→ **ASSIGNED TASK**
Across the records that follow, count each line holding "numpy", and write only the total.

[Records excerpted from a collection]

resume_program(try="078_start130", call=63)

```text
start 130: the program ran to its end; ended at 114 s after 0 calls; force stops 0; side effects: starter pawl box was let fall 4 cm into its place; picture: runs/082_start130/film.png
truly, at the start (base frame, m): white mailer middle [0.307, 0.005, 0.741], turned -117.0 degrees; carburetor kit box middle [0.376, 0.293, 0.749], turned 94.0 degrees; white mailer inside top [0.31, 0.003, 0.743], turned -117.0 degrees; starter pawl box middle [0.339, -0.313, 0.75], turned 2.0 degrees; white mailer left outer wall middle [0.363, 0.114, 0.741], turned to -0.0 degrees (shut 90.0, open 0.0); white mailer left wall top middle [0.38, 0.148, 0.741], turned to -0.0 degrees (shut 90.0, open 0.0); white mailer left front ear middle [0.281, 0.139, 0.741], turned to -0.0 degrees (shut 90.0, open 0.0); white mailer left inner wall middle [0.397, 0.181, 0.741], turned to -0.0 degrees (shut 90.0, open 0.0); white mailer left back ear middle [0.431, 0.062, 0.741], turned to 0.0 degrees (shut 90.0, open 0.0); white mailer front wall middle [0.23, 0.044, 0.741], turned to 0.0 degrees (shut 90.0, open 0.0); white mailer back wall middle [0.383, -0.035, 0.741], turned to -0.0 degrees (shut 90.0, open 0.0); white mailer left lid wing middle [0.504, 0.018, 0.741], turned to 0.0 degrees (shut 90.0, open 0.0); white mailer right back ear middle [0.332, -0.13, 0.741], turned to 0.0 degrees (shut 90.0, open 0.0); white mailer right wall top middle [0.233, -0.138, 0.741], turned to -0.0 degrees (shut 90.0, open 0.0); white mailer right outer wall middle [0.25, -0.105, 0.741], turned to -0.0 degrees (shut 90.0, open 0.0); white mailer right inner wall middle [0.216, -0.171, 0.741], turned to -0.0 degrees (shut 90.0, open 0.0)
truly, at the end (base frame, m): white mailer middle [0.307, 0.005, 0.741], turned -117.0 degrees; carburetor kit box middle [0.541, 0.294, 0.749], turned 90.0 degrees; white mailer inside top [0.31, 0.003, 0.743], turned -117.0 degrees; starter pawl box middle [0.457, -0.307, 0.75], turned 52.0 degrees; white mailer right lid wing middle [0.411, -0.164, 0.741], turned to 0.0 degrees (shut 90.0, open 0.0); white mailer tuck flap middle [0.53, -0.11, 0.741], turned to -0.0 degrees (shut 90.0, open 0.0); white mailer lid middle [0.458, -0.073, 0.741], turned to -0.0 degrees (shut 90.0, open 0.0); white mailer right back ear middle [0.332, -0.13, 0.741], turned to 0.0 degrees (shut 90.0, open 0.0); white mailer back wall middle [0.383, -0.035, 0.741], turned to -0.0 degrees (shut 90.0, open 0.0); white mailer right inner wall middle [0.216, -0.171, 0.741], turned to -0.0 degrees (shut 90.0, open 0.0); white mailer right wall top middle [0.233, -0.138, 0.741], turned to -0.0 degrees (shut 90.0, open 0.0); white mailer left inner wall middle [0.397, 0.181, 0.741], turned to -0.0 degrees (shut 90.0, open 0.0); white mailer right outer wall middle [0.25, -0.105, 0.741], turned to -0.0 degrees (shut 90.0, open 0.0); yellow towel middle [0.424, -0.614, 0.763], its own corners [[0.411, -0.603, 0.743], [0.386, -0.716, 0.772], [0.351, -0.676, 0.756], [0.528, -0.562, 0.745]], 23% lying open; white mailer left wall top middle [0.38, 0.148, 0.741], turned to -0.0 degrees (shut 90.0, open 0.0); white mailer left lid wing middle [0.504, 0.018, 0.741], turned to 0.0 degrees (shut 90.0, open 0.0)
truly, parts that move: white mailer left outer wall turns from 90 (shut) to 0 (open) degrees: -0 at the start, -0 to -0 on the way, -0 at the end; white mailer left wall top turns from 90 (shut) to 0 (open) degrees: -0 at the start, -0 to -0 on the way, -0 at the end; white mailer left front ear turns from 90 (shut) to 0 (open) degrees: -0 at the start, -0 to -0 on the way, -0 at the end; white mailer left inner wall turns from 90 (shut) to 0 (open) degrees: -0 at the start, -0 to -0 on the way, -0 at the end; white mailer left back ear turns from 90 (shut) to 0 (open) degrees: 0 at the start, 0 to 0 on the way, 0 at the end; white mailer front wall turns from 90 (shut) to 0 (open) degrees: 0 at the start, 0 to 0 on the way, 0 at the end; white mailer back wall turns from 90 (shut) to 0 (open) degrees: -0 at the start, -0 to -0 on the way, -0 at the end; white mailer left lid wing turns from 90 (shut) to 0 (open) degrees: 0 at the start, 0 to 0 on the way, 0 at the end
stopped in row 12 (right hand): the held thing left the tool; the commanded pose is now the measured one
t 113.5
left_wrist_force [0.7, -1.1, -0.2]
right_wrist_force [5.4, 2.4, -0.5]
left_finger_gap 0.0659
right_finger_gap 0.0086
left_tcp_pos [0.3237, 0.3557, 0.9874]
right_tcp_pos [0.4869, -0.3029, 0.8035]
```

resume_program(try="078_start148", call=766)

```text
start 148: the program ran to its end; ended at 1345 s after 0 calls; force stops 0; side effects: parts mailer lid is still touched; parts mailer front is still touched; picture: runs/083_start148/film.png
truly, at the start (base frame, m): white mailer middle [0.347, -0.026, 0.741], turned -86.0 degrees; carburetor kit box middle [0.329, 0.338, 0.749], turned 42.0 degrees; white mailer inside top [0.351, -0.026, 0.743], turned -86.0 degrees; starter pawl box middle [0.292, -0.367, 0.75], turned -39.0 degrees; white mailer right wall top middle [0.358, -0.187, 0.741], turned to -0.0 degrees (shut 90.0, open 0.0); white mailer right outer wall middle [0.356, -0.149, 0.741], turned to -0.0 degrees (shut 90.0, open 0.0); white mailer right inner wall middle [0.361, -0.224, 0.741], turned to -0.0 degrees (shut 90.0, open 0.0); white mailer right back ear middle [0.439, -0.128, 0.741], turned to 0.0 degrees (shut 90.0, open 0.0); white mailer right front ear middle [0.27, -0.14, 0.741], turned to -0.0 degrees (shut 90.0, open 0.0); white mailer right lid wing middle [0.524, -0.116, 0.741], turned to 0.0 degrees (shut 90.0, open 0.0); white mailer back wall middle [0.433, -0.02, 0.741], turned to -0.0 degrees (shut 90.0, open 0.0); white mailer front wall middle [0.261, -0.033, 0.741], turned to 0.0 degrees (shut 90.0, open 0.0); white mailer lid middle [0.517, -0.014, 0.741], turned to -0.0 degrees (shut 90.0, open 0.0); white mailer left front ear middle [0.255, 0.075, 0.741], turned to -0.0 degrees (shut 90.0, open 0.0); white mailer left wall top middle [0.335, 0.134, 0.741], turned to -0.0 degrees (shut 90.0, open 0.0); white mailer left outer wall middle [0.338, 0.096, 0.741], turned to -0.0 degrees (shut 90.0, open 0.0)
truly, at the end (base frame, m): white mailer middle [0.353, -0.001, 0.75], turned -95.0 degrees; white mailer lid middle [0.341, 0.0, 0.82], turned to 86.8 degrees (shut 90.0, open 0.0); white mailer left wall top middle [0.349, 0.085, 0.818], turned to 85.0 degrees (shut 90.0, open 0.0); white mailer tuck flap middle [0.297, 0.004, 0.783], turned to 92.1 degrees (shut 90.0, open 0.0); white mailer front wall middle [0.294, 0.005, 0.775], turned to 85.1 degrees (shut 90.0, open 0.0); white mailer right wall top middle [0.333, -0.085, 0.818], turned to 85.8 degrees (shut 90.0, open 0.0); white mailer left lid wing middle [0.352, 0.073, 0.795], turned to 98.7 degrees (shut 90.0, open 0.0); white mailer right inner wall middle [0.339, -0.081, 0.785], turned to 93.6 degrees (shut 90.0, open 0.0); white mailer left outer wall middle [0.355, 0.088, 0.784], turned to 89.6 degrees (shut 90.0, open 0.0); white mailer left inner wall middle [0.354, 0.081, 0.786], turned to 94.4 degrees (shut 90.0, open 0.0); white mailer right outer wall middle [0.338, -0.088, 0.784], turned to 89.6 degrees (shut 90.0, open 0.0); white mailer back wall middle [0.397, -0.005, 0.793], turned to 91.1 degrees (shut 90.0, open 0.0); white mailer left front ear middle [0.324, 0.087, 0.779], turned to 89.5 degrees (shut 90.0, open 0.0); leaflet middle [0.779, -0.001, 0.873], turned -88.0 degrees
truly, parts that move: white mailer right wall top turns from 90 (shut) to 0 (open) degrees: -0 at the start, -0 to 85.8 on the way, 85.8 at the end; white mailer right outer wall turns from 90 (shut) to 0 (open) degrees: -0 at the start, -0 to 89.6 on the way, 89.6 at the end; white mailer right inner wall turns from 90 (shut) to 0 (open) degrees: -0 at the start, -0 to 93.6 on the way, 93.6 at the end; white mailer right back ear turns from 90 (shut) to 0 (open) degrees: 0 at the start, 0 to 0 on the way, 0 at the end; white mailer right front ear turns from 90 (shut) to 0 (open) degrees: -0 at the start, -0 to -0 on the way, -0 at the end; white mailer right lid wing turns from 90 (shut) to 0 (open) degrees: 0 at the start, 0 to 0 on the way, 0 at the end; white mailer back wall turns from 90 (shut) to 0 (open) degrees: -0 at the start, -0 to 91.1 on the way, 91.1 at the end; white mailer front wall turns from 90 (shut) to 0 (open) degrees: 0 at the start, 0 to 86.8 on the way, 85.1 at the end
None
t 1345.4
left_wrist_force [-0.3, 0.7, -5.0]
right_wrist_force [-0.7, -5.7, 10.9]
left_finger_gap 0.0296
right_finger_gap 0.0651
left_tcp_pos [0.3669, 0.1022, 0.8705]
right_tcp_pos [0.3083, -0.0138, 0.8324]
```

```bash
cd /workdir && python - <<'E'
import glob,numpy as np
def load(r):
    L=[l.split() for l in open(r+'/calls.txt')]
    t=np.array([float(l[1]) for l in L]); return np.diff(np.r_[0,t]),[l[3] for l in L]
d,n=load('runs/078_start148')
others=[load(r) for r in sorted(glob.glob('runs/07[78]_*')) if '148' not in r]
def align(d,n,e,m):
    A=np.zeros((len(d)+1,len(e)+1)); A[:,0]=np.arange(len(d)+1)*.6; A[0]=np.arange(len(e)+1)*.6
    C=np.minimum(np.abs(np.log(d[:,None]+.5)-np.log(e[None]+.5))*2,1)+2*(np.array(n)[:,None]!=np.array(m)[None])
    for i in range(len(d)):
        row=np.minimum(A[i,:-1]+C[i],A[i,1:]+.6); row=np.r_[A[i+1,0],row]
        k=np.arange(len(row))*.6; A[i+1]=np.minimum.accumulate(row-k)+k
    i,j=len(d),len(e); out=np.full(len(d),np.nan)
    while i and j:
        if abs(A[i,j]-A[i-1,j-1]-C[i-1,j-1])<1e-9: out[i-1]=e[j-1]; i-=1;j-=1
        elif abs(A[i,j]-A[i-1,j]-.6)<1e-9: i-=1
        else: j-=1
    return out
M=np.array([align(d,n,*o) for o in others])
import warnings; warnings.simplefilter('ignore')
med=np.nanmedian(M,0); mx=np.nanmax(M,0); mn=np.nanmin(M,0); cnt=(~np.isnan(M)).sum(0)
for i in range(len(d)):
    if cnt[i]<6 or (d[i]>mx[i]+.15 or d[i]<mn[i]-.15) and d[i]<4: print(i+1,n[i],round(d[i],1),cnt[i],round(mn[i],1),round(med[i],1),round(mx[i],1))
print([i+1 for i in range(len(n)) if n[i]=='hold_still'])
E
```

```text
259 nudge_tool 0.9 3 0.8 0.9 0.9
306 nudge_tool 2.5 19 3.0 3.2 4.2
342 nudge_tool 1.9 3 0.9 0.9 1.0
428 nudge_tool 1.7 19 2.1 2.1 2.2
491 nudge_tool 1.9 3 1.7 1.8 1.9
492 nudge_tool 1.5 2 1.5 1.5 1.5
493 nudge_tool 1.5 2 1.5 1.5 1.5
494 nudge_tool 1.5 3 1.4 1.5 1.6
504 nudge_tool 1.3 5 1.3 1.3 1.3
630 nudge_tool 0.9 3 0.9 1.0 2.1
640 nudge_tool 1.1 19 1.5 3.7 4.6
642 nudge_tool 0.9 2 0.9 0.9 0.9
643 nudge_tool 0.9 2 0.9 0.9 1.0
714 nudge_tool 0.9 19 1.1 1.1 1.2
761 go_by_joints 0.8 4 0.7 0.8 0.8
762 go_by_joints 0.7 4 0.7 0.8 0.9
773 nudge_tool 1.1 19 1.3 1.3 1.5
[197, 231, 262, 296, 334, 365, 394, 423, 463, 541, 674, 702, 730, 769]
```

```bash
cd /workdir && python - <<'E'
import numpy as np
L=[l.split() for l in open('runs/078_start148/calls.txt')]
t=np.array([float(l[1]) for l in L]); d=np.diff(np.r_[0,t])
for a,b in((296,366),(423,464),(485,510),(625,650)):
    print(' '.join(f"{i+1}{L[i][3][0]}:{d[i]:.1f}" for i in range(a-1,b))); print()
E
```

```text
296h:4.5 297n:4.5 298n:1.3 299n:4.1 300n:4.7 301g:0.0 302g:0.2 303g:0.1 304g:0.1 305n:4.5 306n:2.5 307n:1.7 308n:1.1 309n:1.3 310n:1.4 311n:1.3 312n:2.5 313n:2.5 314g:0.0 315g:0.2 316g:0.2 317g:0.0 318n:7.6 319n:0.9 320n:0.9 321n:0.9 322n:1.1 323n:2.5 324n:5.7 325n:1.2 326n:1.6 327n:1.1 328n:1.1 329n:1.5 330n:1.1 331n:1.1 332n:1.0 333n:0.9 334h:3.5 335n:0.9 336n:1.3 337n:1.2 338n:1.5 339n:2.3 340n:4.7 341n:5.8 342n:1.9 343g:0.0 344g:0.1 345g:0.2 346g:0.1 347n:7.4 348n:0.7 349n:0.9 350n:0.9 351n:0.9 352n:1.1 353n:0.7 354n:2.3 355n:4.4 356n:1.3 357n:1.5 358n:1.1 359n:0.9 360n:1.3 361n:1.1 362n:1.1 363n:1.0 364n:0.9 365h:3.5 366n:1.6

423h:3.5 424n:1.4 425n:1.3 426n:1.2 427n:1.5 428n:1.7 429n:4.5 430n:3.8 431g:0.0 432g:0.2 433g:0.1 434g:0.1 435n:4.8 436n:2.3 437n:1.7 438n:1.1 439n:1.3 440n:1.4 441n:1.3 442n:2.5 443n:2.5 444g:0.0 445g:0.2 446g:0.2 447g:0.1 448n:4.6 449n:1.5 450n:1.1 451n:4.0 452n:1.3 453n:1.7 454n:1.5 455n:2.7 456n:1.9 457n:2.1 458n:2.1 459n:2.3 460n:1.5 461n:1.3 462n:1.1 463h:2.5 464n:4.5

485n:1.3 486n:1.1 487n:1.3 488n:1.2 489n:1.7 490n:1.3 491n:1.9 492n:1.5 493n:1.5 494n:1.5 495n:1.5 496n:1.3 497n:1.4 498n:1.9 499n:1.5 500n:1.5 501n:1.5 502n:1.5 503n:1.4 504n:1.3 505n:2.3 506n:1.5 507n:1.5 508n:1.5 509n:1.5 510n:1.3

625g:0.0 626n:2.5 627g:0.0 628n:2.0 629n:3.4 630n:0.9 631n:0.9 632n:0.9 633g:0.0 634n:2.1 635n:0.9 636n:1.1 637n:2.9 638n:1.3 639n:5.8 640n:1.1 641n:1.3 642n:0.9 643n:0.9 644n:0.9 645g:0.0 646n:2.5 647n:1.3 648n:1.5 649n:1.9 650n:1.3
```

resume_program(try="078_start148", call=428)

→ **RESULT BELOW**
2